Stress ist ein Zustand, der mit Verhalten einher geht, welches sehr individuell sein kann. Nicht jeder Hund, der nicht entspannt alleine bleiben kann, hat Trennungsangst – doch jeder solche Hund hat Stress. Welches Verhalten der Hund zeigt, kann von Individuum zu Individuum, aber auch von Situation zu Situation verschieden sein. Bellen, Jaulen, Fiepen, Heulen, Türen oder Fenster anstarren oder Möbel zerstören sind mit die am häufigsten gezeigten Verhaltensweisen. Aber auch starkes Hecheln, Urinieren, Koten oder Erbrechen gehören dazu. 
 
Wenn wir uns einmal die Genetik des Hundes anschauen, ist Trennungsstressverhalten absolut normales Verhalten, denn es ist in jedem Hund genetisch verankert. Es hatte Jahrtausende lang die Funktion, die Mutterhündin zurückzuholen. Durch Domestikation verschob sich die Rolle der Bezugs“person“ vom Muttertier auf den Menschen. Das hat bei uns, so wie beim Hundewelpen, einen evolutionären Hintergrund: Das Individuum ist in diesem Stadium einfach viel zu jung, um alleine zu überleben. Die Welt ist voller Gefahren, denen ein so junges Geschöpf völlig ausgeliefert ist. Zudem ist der sichere Hafen, das Lebewesen, das Halt gibt, Bedürfnisse erfüllt und dafür sorgt, dass es dem Individuum gut geht, auf einmal weg. 

Die Jugendentwicklung erschwert es uns oft zusätzlich, dem Welpen oder Junghund das Alleinbleiben beizubringen, doch es ist ein grundlegendes Problem. Sowohl Menschen als auch Hunde sind rein genetisch und evolutionär nicht dafür ausgelegt, komplett allein zu sein. In einer freilebenden Hundegruppe (Straßenhunde oder verwilderte Haushunde) sind auch diese Hunde nie komplett alleine. Erst der Mensch hat durch die eigene Lebensweise diesen Faktor ins Leben des Hundes gebracht. Und wenn man sich die Anzahl an Hunden vor Augen hält und die knappe Zeit, die viele Menschen ihren Hunden für das Alleinbleibe-Training einräumen, scheint es doch leider logisch, dass viele Hunde nicht sofort fein mit dem Thema sind, oder? 
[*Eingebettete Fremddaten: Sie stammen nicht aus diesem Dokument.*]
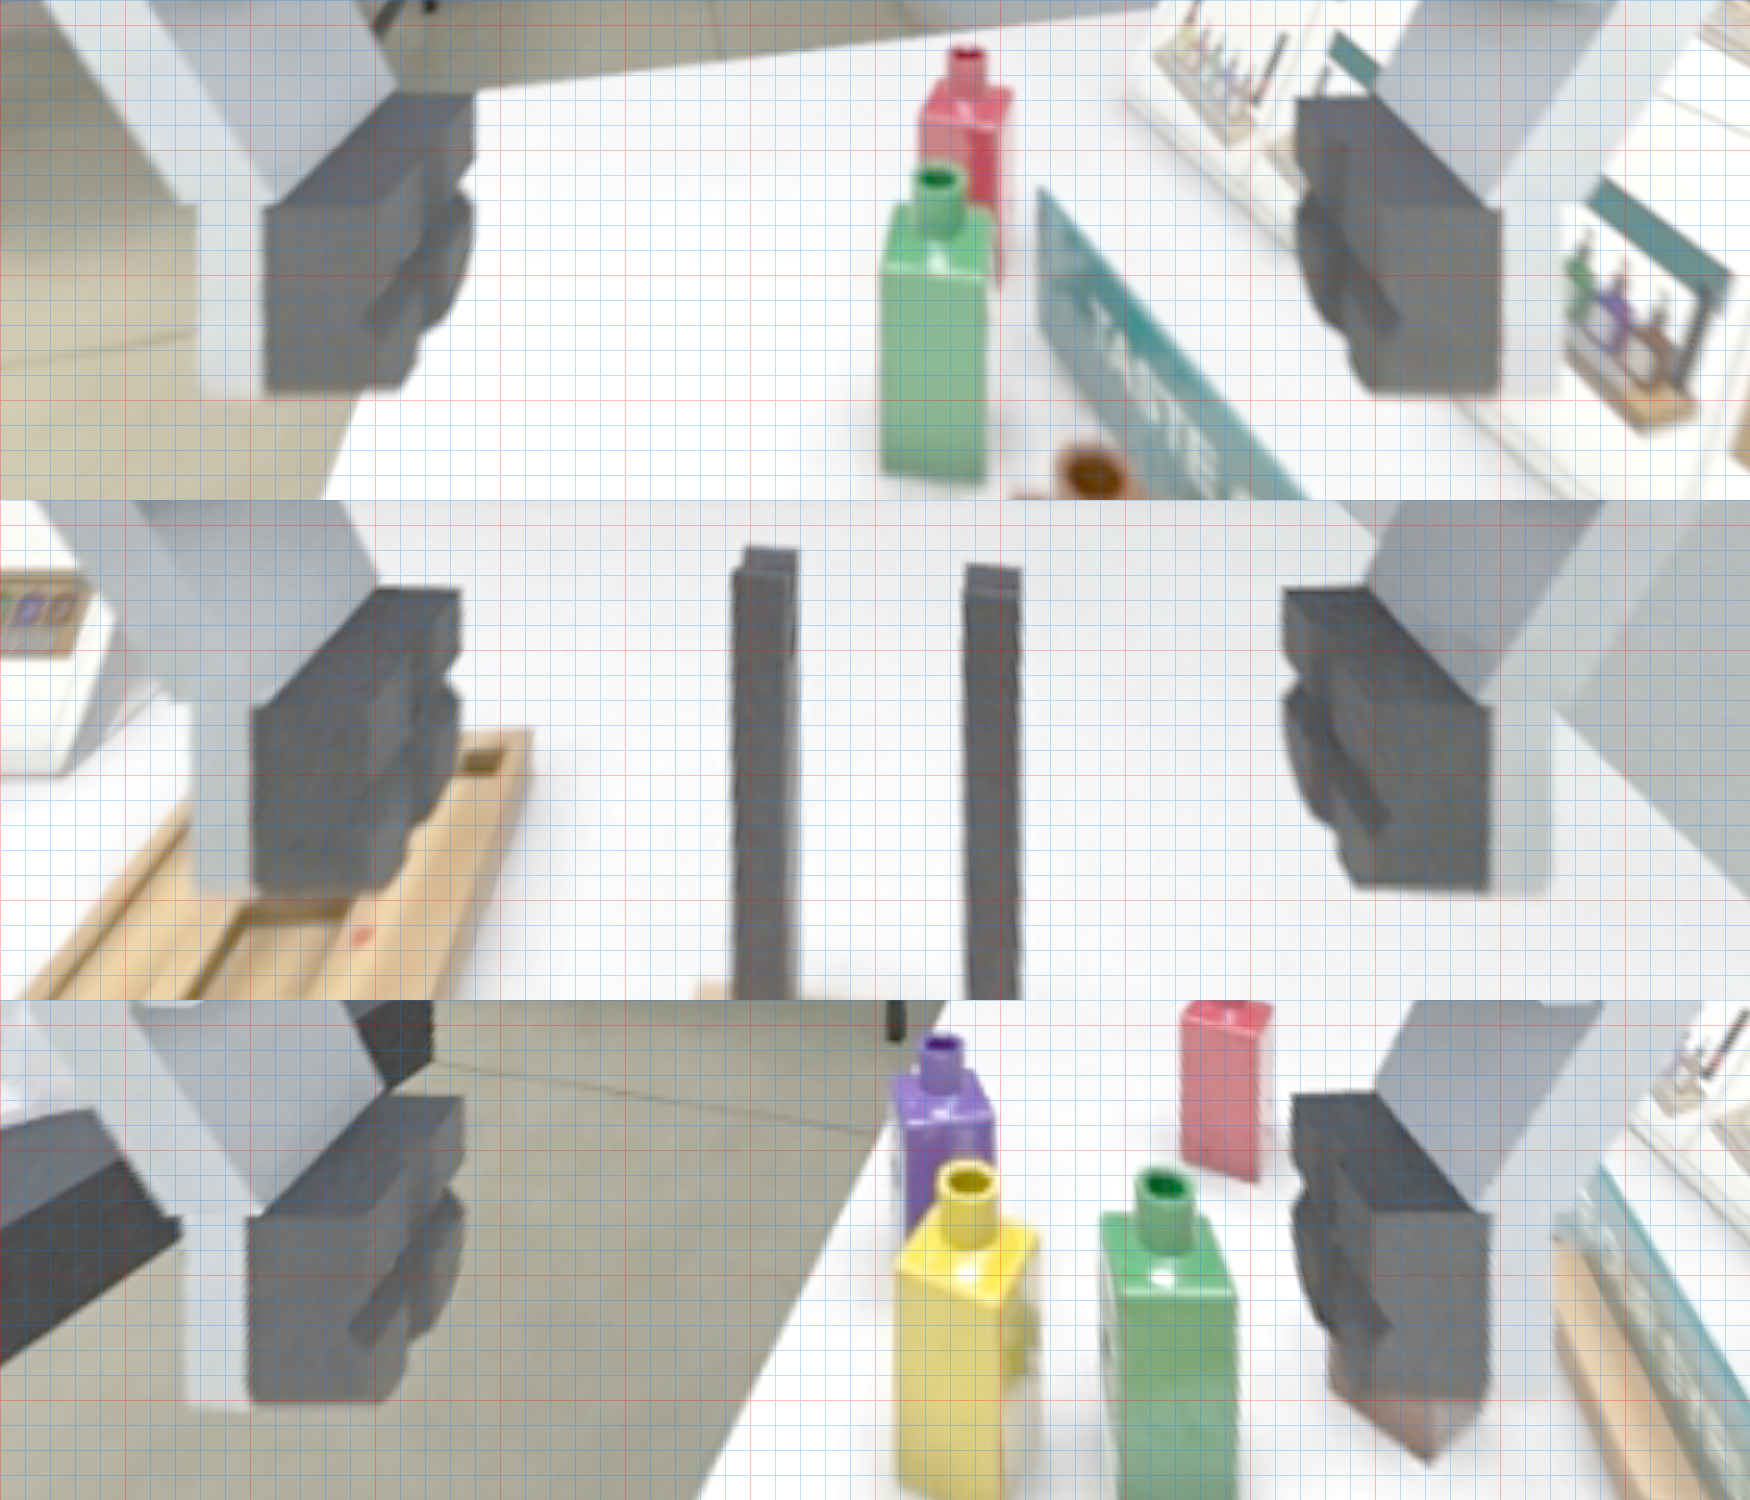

Leidet mein Hund, wenn ich nicht da bin?

Die meisten Hundehalter:innen nehmen Kontakt zu mir auf, weil sie darauf angesprochen wurden, dass der Hund in ihrer Abwesenheit jault, bellt oder heult. Bevor der Hund jedoch zu solchem Verhalten greift, zeigt er vorher schon andere Anzeichen von Trennungsstress. Zum Beispiel zur Tür nachlaufen, an der Tür warten oder sich nicht ablegen können. Das Trennungsstressverhalten, das Hunde zeigen, hat zahlreiche Varianten. Viele Hunde leiden auch still, das heißt, sie liegen apathisch herum, starren Türen oder Fenster an und ruhen und schlafen kaum.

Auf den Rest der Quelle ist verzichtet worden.